To do this, add a new print() statement to //build/force_clean/get_fences.py if you modify fuchsia.git, or to //vendor/<name>/build/force_clean/get_fences.pyif you are modifying the content of the //vendor/<name>/ git repository (if the file does not exist, create a new one with a single print() statement in it, it will be picked up automatically).
NOTE: This forces the next build that includes your change to be a clean build, either locally or on CQ/CI.
Upload your CL to Gerrit, and verify that all CQ builds pass.
The bazel_build_action() template, defined in //build/bazel/bazel_build_action.gni is used to create a GN action that will run a bazel build <targets> command in the Bazel workspace.
If such a Bazel target depends on a Ninja-generated output file, this must be expressed by a dependency on a bazel_input_xxx() target, as explained in the previous section,
After the Bazel build command completes, its outputs are copied from the non-deterministic location in the Bazel output base into a stable location under target_out_dir or target_gen_dir (as required by GN for all actions).
For a concrete example, see //build/bazel/tests/build_action/ that contains a working target that invokes a Bazel build command (that simply copies an input file into a Bazel output), then verify that it worked properly.
The Bazel build generates an external repository named @prebuilt_clang that mirrors the content of the host Clang toolchain, and augments it with Bazel-specific files.

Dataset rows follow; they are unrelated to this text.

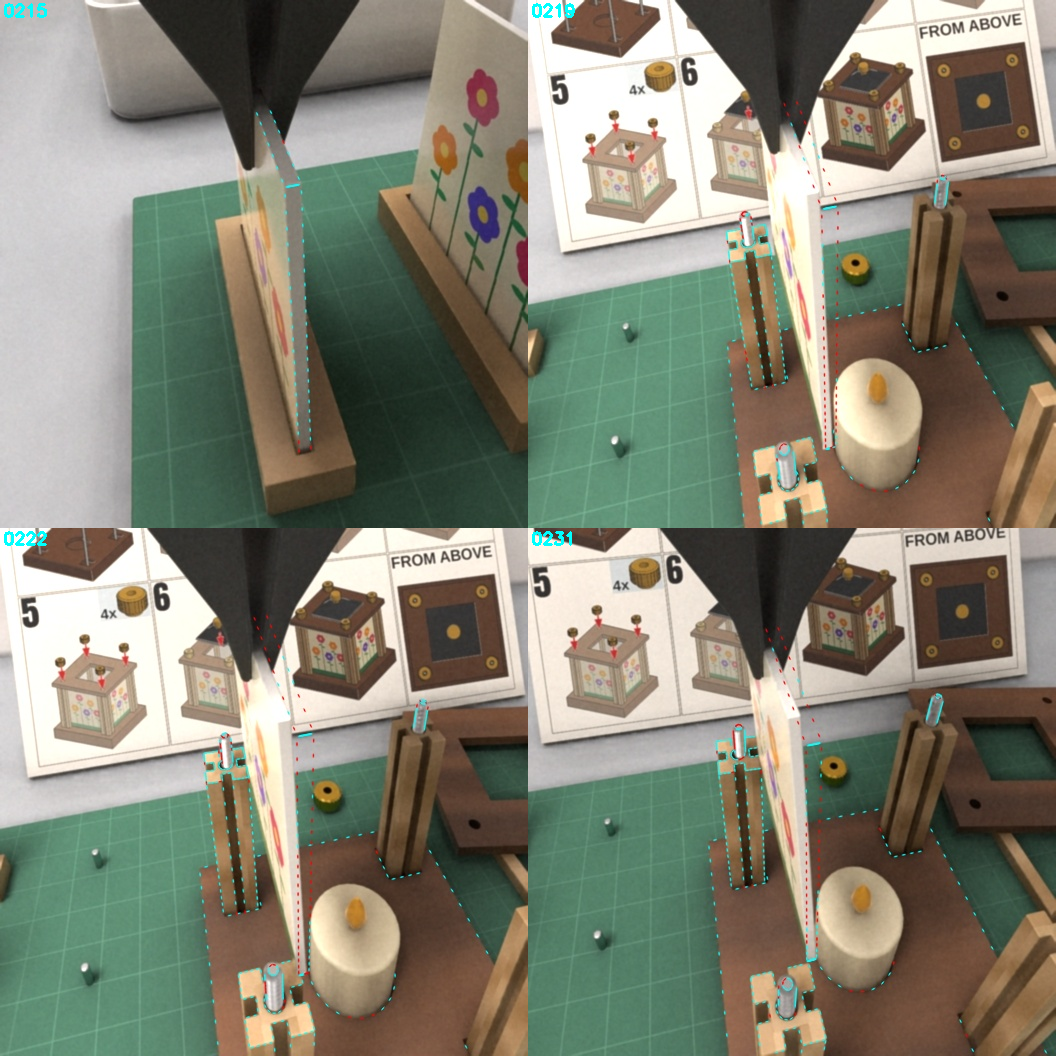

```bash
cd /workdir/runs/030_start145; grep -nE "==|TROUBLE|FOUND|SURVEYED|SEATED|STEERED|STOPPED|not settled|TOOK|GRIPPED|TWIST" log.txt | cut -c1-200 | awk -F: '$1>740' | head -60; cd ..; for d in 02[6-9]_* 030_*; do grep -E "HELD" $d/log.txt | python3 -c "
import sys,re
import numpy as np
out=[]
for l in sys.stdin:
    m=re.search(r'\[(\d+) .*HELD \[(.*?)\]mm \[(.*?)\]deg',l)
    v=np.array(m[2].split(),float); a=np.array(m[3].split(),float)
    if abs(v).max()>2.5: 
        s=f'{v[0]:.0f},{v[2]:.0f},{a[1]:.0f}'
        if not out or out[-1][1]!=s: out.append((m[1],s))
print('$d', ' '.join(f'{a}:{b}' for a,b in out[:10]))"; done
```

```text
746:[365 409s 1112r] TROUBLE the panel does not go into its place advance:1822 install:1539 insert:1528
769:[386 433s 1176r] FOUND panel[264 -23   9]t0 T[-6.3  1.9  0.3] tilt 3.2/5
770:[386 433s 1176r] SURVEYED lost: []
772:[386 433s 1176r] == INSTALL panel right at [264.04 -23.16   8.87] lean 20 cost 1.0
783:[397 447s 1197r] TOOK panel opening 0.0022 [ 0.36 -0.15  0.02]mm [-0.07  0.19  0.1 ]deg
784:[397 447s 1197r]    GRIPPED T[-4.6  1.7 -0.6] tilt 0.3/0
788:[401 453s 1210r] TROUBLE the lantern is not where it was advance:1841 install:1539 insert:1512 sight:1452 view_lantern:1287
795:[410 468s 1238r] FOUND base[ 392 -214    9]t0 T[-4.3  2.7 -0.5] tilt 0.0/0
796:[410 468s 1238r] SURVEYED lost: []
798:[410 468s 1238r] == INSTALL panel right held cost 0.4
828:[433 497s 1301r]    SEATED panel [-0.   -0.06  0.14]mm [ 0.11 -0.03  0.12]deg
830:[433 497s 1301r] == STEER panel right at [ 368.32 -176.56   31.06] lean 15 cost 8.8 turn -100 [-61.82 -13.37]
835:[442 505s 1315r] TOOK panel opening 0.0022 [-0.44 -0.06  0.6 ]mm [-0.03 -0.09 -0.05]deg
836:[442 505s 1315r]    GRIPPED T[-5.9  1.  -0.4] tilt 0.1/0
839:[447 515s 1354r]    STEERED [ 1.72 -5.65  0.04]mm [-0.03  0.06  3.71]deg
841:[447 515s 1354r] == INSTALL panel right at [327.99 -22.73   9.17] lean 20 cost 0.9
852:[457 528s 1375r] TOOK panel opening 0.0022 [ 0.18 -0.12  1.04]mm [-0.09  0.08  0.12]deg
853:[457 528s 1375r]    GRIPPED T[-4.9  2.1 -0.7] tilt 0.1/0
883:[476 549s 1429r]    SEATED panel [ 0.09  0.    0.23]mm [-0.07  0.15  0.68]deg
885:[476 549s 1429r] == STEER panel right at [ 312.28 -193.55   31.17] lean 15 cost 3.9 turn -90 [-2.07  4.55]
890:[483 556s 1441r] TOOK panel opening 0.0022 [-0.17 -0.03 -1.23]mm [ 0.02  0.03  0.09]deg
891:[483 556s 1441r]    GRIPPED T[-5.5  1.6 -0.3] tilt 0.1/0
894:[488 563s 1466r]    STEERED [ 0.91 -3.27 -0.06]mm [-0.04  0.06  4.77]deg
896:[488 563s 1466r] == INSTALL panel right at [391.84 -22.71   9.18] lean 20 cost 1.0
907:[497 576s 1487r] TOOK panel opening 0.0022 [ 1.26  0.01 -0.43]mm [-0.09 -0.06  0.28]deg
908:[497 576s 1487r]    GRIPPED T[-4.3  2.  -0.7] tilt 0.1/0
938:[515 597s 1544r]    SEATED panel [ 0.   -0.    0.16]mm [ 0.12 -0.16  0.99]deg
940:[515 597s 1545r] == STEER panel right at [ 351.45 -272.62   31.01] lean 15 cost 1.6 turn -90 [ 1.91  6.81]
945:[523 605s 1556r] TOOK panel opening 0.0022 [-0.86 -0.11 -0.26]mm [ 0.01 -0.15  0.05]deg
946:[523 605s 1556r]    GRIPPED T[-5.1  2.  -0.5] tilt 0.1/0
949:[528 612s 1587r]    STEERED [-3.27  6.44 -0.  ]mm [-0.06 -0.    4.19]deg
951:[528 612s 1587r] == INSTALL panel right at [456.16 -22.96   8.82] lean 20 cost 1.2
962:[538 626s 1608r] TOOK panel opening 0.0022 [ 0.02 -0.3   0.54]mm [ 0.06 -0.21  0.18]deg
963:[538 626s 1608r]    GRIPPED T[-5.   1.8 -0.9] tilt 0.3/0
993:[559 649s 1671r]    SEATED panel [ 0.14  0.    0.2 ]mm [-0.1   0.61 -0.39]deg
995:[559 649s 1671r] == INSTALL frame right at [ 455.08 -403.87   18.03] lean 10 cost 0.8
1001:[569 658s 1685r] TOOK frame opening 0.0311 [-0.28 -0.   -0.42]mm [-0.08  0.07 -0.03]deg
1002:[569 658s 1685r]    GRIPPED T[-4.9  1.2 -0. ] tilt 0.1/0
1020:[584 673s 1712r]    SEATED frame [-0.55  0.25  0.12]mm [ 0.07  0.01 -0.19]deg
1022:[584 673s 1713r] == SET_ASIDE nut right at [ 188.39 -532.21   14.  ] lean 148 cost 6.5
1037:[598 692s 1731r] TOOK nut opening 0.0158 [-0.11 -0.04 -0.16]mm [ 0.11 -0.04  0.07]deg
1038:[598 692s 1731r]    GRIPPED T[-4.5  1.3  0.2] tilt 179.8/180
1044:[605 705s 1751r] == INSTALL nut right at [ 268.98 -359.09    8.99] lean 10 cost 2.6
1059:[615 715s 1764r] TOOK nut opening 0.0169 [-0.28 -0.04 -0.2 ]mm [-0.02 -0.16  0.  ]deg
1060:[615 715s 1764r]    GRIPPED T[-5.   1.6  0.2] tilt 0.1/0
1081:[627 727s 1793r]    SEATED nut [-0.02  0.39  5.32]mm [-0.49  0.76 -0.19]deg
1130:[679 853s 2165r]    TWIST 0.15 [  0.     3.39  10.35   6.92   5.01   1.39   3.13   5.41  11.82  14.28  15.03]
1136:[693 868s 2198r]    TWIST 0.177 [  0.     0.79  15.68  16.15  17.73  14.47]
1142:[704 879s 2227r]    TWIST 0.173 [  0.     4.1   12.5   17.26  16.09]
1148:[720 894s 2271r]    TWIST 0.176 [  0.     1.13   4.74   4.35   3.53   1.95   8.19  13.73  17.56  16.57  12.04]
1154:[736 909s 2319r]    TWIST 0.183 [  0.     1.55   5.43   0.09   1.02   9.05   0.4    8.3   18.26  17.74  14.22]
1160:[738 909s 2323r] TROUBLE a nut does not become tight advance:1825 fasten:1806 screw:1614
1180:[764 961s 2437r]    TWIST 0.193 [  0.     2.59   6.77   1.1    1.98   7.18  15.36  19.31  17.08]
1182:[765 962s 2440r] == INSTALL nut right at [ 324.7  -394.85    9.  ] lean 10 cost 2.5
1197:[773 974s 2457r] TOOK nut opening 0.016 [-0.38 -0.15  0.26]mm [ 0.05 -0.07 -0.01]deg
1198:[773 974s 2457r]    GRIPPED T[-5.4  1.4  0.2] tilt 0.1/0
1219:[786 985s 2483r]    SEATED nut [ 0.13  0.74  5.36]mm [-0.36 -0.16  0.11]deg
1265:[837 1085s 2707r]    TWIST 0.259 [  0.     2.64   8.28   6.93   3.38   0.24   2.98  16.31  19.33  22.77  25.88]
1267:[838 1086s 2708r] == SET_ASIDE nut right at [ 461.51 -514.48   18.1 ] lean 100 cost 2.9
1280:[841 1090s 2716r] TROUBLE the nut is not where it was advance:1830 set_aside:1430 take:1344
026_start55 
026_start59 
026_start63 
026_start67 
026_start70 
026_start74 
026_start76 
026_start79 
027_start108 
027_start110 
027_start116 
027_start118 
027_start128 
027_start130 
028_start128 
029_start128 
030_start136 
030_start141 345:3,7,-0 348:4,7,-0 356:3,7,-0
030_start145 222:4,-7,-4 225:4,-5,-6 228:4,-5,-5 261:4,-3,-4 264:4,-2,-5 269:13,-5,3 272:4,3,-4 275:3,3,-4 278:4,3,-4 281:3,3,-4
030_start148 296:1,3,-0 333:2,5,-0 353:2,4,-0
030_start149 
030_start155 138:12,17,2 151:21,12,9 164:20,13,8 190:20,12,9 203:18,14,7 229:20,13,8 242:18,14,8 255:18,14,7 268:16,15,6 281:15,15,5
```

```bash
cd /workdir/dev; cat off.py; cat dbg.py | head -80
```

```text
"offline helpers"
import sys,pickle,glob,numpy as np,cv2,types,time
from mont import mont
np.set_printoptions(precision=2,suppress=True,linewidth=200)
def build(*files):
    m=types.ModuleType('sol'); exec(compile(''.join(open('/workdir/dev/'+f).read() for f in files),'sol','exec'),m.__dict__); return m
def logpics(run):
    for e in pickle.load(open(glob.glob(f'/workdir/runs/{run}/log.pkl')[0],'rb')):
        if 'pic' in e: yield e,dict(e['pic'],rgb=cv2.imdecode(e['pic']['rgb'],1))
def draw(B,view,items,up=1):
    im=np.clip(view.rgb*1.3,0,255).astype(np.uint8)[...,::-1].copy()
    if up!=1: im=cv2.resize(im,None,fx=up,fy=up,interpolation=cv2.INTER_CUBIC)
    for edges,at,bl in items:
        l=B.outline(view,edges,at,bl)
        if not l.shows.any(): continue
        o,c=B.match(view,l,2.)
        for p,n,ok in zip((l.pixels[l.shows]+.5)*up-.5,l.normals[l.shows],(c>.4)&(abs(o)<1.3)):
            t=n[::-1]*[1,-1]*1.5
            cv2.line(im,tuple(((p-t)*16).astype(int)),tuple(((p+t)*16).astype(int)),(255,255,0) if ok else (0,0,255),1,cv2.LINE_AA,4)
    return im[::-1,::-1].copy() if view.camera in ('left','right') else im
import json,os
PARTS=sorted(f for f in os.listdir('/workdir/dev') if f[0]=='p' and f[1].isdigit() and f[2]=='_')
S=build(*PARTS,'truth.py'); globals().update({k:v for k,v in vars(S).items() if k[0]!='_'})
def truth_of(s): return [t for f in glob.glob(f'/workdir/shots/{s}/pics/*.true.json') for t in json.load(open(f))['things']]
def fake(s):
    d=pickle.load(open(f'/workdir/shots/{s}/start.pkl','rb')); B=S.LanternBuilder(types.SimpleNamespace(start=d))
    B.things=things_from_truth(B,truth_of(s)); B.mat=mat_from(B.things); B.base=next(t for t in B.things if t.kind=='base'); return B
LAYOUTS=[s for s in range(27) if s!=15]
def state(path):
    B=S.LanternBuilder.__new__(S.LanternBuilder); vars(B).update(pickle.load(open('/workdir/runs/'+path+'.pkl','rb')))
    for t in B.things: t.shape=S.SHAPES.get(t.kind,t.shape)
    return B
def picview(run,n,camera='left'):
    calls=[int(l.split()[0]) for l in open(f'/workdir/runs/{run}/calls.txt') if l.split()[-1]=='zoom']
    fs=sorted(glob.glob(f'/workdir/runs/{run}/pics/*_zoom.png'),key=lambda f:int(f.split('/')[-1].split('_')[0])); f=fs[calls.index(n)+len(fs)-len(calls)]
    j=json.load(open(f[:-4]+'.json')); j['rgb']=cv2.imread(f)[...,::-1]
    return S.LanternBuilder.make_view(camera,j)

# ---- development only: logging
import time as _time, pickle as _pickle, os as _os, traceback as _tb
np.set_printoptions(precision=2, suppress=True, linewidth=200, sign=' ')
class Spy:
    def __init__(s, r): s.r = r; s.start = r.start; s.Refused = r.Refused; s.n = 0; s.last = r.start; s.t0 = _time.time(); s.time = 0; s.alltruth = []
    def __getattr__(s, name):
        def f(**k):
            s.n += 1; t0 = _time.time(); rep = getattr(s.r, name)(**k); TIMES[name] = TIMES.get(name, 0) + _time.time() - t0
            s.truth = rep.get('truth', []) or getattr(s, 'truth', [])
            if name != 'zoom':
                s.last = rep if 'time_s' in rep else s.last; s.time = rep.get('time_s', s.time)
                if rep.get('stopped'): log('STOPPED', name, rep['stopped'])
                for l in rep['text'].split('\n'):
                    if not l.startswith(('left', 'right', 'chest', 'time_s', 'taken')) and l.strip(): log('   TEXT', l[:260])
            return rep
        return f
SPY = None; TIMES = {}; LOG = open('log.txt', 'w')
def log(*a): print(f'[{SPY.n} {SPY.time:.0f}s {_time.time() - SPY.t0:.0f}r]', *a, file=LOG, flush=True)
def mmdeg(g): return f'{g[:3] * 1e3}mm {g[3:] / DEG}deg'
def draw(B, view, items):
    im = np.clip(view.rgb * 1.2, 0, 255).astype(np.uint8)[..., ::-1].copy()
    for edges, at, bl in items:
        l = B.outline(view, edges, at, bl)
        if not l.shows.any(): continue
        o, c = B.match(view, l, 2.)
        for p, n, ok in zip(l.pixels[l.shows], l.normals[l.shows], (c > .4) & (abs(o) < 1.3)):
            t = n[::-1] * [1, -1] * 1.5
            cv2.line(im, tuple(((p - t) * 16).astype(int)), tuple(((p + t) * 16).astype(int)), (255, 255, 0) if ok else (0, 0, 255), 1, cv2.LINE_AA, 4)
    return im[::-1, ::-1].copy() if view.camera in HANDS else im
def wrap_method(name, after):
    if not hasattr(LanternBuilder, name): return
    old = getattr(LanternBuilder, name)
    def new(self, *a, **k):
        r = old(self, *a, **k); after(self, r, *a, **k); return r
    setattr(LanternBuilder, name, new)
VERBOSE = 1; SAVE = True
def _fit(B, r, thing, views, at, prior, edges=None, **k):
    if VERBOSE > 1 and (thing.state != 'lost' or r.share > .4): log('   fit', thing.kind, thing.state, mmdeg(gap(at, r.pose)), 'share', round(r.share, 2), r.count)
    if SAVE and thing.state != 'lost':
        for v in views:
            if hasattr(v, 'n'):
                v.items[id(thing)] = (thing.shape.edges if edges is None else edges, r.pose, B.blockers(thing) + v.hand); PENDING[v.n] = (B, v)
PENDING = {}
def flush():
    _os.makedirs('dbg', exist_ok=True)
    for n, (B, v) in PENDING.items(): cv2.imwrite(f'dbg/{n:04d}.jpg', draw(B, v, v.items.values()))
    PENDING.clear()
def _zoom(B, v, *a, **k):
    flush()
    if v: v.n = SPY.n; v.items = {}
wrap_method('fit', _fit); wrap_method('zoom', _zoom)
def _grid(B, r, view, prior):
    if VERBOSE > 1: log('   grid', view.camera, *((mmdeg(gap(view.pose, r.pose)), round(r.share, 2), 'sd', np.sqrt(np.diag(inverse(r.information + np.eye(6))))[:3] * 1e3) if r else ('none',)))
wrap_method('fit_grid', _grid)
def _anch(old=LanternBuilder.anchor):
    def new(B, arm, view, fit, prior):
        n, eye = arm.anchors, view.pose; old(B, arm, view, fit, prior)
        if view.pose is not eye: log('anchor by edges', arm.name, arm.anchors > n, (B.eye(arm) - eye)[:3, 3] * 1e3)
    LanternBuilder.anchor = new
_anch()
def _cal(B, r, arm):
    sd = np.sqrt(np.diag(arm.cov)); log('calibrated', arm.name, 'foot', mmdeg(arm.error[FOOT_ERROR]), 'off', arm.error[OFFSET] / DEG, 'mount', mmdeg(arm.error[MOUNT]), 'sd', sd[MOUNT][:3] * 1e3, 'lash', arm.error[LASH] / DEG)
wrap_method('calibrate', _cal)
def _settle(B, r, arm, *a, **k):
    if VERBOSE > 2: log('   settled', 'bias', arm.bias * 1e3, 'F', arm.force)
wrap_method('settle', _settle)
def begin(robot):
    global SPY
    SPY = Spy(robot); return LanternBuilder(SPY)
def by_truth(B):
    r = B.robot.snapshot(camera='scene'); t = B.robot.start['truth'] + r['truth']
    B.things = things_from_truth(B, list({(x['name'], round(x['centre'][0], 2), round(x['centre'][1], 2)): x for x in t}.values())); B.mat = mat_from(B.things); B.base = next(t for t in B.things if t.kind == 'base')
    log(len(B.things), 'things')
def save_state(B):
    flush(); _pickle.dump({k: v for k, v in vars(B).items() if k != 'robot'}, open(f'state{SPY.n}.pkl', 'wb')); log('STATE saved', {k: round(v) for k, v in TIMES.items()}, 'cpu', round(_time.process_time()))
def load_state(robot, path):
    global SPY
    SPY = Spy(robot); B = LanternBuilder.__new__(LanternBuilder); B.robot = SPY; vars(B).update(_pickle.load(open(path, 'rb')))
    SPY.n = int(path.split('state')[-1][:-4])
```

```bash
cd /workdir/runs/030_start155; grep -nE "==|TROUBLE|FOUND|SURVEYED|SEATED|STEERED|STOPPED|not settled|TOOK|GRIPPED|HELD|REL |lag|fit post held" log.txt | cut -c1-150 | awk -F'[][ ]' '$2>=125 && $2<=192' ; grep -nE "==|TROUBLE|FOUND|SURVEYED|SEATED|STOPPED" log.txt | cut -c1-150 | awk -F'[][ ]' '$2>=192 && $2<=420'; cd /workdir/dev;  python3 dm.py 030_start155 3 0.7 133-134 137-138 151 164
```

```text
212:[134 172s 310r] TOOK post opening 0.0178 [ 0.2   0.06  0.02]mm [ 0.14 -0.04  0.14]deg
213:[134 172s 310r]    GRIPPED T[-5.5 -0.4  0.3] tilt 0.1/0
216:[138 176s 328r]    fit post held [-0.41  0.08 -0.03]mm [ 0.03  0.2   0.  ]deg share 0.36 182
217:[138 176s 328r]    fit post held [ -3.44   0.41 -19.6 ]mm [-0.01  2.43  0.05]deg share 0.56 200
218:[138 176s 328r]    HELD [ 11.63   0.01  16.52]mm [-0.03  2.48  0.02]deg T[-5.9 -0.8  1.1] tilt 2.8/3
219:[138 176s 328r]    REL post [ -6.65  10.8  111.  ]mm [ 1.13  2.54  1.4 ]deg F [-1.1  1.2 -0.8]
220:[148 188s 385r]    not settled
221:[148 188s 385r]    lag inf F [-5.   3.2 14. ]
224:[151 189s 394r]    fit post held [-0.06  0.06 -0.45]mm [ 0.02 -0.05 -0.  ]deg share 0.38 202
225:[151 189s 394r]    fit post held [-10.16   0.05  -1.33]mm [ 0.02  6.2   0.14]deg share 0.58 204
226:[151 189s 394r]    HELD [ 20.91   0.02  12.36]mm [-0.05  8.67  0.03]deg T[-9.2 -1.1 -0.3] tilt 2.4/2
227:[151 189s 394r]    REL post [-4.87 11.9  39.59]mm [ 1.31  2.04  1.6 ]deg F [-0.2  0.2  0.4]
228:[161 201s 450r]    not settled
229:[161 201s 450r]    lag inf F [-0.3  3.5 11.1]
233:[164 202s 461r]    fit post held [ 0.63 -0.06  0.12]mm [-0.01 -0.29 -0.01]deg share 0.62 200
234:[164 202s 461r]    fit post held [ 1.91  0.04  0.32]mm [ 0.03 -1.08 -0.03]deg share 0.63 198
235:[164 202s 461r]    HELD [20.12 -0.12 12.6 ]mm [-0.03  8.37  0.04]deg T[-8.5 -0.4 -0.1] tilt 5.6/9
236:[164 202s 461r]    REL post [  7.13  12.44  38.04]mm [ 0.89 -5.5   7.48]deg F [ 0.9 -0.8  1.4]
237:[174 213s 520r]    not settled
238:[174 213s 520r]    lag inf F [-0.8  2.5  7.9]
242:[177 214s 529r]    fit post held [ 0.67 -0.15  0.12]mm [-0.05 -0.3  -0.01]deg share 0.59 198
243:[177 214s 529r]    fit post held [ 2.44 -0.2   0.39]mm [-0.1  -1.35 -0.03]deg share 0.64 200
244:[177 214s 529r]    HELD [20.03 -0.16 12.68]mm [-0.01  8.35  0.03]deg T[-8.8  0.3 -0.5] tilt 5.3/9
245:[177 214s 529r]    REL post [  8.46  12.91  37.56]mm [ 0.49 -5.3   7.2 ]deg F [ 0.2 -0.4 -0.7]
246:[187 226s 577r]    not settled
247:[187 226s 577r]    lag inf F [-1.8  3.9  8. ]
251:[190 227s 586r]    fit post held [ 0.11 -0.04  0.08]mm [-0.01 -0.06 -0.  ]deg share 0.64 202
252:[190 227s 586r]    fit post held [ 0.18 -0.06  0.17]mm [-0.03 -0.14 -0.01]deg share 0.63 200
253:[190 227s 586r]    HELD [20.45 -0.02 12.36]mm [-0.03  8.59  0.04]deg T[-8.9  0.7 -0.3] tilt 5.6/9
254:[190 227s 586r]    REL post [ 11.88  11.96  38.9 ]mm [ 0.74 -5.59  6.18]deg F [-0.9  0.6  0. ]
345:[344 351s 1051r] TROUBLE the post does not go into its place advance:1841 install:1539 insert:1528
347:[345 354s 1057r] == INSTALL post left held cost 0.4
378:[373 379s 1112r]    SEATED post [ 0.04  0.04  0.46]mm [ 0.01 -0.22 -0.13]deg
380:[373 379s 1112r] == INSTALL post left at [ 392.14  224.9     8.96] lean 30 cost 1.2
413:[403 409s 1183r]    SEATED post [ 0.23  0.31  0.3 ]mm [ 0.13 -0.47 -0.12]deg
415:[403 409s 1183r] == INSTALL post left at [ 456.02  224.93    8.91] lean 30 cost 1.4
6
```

These are needed to define C++ toolchain instances and configurations.
C++ Toolchain selection is performed using the new Bazel Platforms toolchain, which is very different to the traditional use of --crosstool_top, which is why using this option will not work.
Note that this is distinct from sdk-integration's own @fuchsia_clang external repository, which defines a C++ toolchain that generates Fuchsia binaries (while @prebuilt_clang is used to generate host binaries and experiment with build variants and PIE-optimized executables, without conflicts).
Bazel command-line configurations are defined in //build/bazel/templates/template.bazelrc, which produces ${BAZEL_TOPDIR}/.bazelrc. Configurations are invoked as --config=NAME.
Sharing build results can be helpful for triaging and reproducing issues. Use one of:
--config=sponge streams build event data to the Sponge service.--config=resultstore streams build event data to the ResultStore service.Remote building can speed up builds by 1) offloading work remotely and 2) caching.
--config=remote enables remote build for many actions using RBE.--config=gcertauth uses your LOAS credentials to authenticate for using the aforementioned build services.You can invoke build/bazel/scripts/test-all.py to verify that everything works properly. This is used to verify regressions during development of Bazel support in the platform build, what is does is:
Invoke build/bazel/scripts/prepare-fuchsia-checkout.py, unless the --skip-prepare option is used.
Invoke fx clean unless --skip-clean is used.
Setup the Bazel workspace, then run a series of tests to verify that things work properly.
Always try to add new tests when introducing new features under //build/bazel/, and run this script when changing its implementation (for now this is all manual, but will likely be automated in CQ in the future).
To help debug hermeticity issues that happen within repository rules, the Bazel workspace is configured to save a log of repository-related events to a file located under $BAZEL_TOPDIR/logs/workspace-events.log, this is a binary proto file (see https://bazel.build/remote/workspace) that can be converted to text automatically with //build/bazel/scripts/parse-workspace-event-log.py which can be invoked directly from your Fuchsia directory.
The script will automatically find the log for the latest command and dump its content to text on stdout, or to a file if the --output=FILE option is used.
The log files are rotated, up to 3 older revisions are stored in the $BAZEL_TOPDIR/logs directory so you can compare them if possible.